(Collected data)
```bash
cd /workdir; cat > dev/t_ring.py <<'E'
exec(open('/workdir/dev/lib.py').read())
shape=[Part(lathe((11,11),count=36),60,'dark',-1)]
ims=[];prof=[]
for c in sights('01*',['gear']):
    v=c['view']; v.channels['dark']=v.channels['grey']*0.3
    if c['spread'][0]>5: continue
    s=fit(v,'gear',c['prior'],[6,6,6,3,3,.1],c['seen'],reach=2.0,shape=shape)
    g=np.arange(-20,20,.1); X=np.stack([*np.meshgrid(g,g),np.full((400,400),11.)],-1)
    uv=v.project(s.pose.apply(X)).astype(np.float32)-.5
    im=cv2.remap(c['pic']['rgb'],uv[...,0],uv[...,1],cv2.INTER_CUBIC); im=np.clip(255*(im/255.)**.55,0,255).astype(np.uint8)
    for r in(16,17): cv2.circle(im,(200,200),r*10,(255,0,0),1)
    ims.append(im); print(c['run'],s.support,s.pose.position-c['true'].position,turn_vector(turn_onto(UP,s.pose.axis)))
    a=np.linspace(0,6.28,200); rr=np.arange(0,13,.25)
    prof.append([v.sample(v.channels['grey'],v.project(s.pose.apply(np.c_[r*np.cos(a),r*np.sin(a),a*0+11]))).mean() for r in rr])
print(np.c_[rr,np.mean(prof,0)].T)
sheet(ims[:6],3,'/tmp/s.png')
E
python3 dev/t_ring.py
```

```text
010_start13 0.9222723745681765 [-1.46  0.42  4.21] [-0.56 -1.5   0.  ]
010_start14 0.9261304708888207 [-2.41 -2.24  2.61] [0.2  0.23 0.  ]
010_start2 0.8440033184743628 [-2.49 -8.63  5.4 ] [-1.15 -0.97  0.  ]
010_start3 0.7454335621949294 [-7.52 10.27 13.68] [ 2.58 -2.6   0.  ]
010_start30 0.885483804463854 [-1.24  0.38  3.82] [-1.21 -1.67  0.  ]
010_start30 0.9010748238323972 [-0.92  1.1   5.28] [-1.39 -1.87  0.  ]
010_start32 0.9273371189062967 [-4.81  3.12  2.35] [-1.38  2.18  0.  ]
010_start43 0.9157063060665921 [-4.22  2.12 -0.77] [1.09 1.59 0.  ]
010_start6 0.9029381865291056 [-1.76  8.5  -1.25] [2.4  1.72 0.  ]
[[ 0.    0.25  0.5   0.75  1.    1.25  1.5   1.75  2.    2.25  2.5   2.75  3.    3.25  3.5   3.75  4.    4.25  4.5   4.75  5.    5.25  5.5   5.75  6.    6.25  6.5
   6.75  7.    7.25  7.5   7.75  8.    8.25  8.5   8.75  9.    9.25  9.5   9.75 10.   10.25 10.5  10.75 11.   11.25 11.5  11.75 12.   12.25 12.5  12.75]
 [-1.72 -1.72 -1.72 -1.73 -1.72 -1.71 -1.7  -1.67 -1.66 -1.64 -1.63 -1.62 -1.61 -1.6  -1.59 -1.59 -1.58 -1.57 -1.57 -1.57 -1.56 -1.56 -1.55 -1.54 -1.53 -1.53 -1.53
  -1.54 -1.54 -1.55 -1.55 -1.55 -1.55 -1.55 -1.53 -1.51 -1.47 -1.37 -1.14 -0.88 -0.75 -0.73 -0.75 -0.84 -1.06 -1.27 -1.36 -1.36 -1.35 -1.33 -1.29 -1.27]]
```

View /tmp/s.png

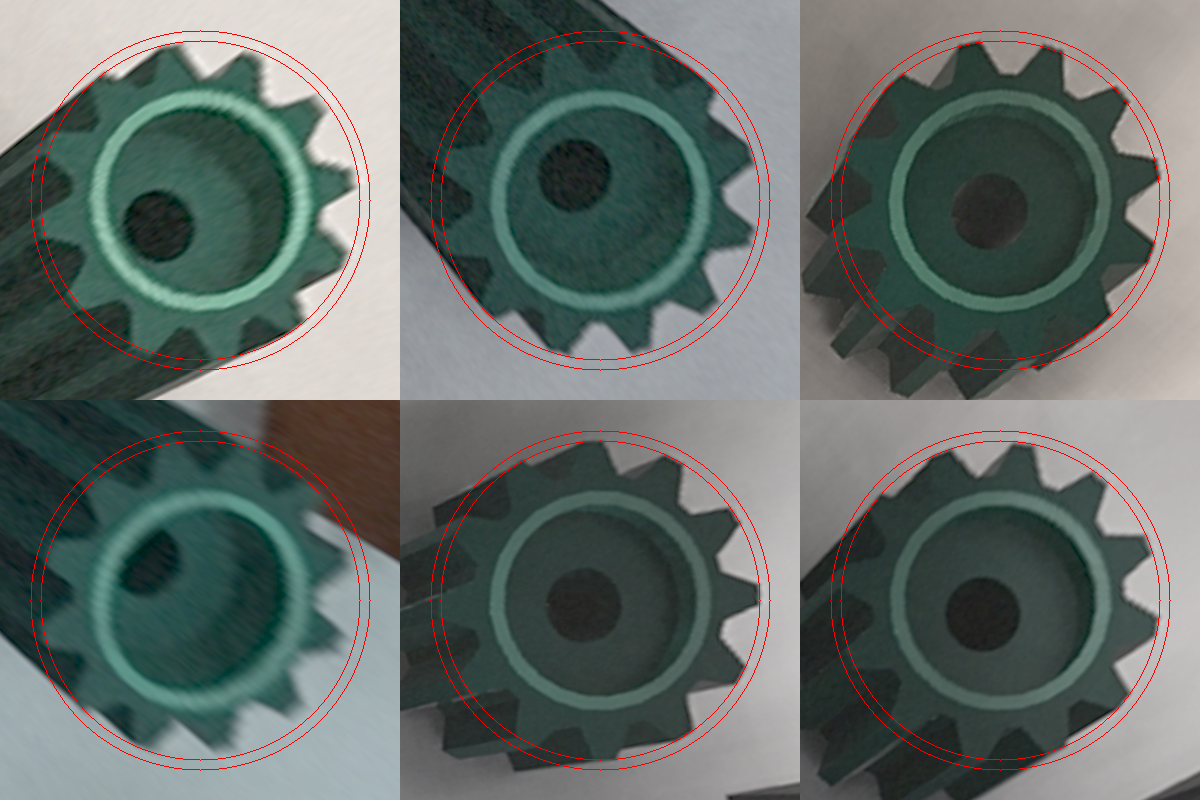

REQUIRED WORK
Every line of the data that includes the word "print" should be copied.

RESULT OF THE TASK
    ims.append(im); print(c['run'],s.support,s.pose.position-c['true'].position,turn_vector(turn_onto(UP,s.pose.axis)))
print(np.c_[rr,np.mean(prof,0)].T)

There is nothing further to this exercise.